While those Hue light bulb are good for simple upgrade, I find smart light switches such as the ones by SmartHome Insteon (http://www.smarthome.com/) more flexible.
Yes, it cost a little more if you just want to do a single light, but if you have several lights, or a big room, the ability to control things from a switch as well as your phone, plus the ability to add remote motion sensor for any light, is really awesome.
For example, I can walk through my house at night and have the a few strategic light comes on at low level without having to touch a switch. And I can set up scenes for my big room (kitchen, dining, sitting, desk, all on one floor) to suit the activity that I am doing (cooking, dining, work, lounging) so I can push a button and get the right lighting mode, or do the same from my phone.
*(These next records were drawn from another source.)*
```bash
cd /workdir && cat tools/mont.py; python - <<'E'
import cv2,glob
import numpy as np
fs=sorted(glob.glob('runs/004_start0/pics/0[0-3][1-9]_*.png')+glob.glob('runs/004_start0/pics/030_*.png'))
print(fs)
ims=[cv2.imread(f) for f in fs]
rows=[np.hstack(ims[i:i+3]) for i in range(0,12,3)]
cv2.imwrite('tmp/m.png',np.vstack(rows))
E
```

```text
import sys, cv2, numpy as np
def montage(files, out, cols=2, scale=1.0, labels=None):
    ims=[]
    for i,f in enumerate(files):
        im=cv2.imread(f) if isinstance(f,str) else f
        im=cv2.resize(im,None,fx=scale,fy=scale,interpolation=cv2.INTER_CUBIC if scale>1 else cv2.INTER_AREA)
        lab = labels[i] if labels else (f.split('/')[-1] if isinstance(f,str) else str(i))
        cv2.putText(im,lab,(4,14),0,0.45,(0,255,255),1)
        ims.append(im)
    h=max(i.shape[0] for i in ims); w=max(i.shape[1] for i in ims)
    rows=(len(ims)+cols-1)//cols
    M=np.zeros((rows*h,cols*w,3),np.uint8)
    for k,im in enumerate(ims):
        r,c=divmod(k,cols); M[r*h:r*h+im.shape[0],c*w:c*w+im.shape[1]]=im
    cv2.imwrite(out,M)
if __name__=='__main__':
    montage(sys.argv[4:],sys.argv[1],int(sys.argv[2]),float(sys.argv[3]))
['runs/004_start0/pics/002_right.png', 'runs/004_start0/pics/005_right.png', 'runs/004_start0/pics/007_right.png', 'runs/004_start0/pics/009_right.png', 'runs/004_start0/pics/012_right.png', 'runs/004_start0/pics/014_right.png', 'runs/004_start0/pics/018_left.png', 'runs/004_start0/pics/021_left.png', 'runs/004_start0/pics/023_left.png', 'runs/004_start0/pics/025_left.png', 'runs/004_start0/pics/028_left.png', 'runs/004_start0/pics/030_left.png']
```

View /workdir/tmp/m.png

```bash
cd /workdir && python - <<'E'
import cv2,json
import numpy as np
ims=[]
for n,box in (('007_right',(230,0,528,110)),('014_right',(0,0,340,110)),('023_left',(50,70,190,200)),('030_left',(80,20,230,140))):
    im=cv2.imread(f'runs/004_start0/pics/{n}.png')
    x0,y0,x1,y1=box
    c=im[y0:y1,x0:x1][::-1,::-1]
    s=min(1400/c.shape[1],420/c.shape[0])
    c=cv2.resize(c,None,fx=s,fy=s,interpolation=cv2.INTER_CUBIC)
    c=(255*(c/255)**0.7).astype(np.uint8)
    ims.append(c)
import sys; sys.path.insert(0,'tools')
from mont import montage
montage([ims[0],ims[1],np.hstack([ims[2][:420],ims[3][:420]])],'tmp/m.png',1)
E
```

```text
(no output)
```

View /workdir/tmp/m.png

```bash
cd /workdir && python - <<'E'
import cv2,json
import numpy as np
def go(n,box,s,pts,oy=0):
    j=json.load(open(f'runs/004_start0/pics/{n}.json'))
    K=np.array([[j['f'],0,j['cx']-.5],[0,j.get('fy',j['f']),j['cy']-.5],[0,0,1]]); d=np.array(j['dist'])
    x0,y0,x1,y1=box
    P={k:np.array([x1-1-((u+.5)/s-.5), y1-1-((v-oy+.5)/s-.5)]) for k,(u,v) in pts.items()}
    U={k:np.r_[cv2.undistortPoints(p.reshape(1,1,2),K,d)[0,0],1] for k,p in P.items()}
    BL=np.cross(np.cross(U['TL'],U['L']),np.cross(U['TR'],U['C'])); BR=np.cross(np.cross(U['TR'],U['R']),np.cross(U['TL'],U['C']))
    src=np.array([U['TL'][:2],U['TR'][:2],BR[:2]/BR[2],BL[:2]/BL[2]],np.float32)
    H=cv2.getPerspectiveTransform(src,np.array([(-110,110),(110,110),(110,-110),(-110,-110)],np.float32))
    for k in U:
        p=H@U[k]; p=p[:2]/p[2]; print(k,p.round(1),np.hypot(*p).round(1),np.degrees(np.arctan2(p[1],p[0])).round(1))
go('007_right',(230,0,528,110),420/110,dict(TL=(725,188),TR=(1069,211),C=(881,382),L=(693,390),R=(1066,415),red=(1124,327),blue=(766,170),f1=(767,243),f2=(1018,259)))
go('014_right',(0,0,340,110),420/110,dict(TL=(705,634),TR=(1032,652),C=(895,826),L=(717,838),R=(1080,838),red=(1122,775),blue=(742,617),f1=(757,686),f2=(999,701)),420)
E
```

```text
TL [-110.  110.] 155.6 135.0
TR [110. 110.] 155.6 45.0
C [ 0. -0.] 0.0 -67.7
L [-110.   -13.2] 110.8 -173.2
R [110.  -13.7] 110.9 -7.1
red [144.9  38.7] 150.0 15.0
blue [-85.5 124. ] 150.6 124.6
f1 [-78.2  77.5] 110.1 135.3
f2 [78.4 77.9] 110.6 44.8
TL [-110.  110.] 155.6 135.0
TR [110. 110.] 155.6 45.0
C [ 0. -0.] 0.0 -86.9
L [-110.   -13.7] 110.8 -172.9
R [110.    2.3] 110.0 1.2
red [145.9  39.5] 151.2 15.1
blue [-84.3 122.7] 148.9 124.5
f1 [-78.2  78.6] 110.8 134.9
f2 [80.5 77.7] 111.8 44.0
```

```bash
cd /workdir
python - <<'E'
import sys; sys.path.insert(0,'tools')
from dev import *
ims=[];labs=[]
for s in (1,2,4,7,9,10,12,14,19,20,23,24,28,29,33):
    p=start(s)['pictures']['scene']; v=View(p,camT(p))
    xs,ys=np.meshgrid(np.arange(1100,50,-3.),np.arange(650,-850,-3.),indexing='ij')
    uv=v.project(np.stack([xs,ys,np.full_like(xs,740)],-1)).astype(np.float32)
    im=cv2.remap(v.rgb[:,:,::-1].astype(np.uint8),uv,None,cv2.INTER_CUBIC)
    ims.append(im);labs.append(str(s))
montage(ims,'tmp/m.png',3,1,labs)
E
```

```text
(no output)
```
Plus, with those switches, I can use any lightbulb I want.
I think Congress should pass a bill to force LED bulb manufacturers to sell LED bulbs at much cheaper prices. Philips lobbied Congress to phase out incandescent bulbs with arbitrary efficiency requirements, so Congress should determine price points via legislation….arbitrarily. How much profit do greedy LED bulb companies like Royal Philips need?
FYI – the system does not use WiFi. It uses an ethernet cable to your router, and the wireless protocol it uses to communicate with the lights is ZigBee.